The hero of Pam Ayres' "Clamp the Mighty Limpet" is a misanthropic Napoleon, threatening would-be harassers with lost fingernails and the danger of attachment (if they would only be willing to stand in one place for two weeks). In reality, 'limpet' is a name that has been applied to a number of unrelated groups of gastropod with cap-like, more-or-less uncoiled shells. The most prominent group of limpets, however, and the one that Ayres almost certainly had in mind, is the 'true limpets' of the Patellogastropoda.

Owl limpet Lottia gigantea, copyright Jerry Kirkhart.

The Patellogastropoda are a mostly marine group of molluscs, though one species in south-east Asia, Potamacmaea fluviatilis, is found in rivers and brackish waters adjoining the Bay of Bengal (Lindberg 2008). The group takes its name from the north-east Atlantic genus Patella, which has been featured on this site in an earlier post. Patellogastropods are particularly prominent in the intertidal zone, where they can be found clinging to rocky surfaces, but there are also many subtidal or deep-water limpets. Some limpets are specialised for living on macro-algae or marine vegetation; one such species, the North Atlantic Lottia alveus, has previously been mentioned on this site due to its unfortunate extinction as a result of the wasting epidemic that devastated sea-grass populations in the 1930s. Deep-water patellogastropods may be found on sunken wood, or they may live in association with hydrothermal vents or cold seeps. One such genus, Serradonta, is restricted to the tubes of vestimentiferan worms (Nakano & Sasaki 2011).

Whitecap limpet Acmaea mitra, copyright Mary Jo Adams.

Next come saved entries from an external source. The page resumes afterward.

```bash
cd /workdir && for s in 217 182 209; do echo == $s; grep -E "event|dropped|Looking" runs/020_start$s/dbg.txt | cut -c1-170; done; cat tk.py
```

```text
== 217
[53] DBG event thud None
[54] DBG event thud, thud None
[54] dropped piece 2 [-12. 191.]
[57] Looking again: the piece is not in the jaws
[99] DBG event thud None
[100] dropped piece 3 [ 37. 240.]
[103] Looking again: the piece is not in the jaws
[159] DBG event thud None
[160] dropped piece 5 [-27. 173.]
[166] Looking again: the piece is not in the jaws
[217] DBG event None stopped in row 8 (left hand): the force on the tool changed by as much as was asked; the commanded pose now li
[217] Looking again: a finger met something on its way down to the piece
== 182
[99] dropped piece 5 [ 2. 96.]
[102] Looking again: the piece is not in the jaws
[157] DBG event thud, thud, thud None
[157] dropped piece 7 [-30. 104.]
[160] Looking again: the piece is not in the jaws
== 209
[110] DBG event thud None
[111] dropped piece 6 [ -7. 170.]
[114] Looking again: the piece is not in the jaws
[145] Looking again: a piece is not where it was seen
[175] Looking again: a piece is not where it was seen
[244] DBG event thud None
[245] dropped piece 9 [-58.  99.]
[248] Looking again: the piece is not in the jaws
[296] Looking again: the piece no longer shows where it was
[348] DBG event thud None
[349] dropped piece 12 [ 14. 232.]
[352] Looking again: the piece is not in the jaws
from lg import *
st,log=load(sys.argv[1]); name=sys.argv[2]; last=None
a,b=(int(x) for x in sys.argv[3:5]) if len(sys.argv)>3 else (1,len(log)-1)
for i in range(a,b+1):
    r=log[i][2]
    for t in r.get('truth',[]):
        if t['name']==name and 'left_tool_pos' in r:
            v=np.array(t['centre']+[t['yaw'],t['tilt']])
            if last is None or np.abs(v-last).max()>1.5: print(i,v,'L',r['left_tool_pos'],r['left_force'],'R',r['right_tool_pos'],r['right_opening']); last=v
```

Phylogenetically speaking, patellogastropods are a very interesting group indeed. Morphological studies have identified them as the sister group to all other living gastropods. They have a distinctive radula morphology, known as 'docoglossan', with each tooth-row of the radula containing a median tooth flanked by a small number of relatively simple lateral and marginal teeth (up to three pairs of each). This contrasts with the radulae of other gastropods, in which the teeth are more numerous and/or more specialised, but resembles the radula of other molluscan groups such as chitons. As such, patellogastropods may retain the plesiomorphic radula morphology of gastropods as a whole. Patellogastropods also have a shell microstructure that differs from that of other gastropods, and they have their gonads in a ventral position relative to the visceral mass instead of the dorsal position of other gastropods (Lindberg 2008). Some have even suggested that patellogastropods may represent a remnant lineage that never underwent the coiling that characterises other gastropods, but this seems unlikely. Patellogastropods do have some features, such as an asymmetrical position of the protoconch (larval shell) on the mature shell, that suggest coiled ancestors. Molecular studies, on the other hand, have been more equivocal in positioning the patellogastropods. Some have given results consistent with the morphological analyses, but a few have failed to place patellogastropods with the other gastropods at all (e.g. Giribet et al. 2006), while many have placed them in a more nested position deeper within the gastropods (Zapata et al. 2014).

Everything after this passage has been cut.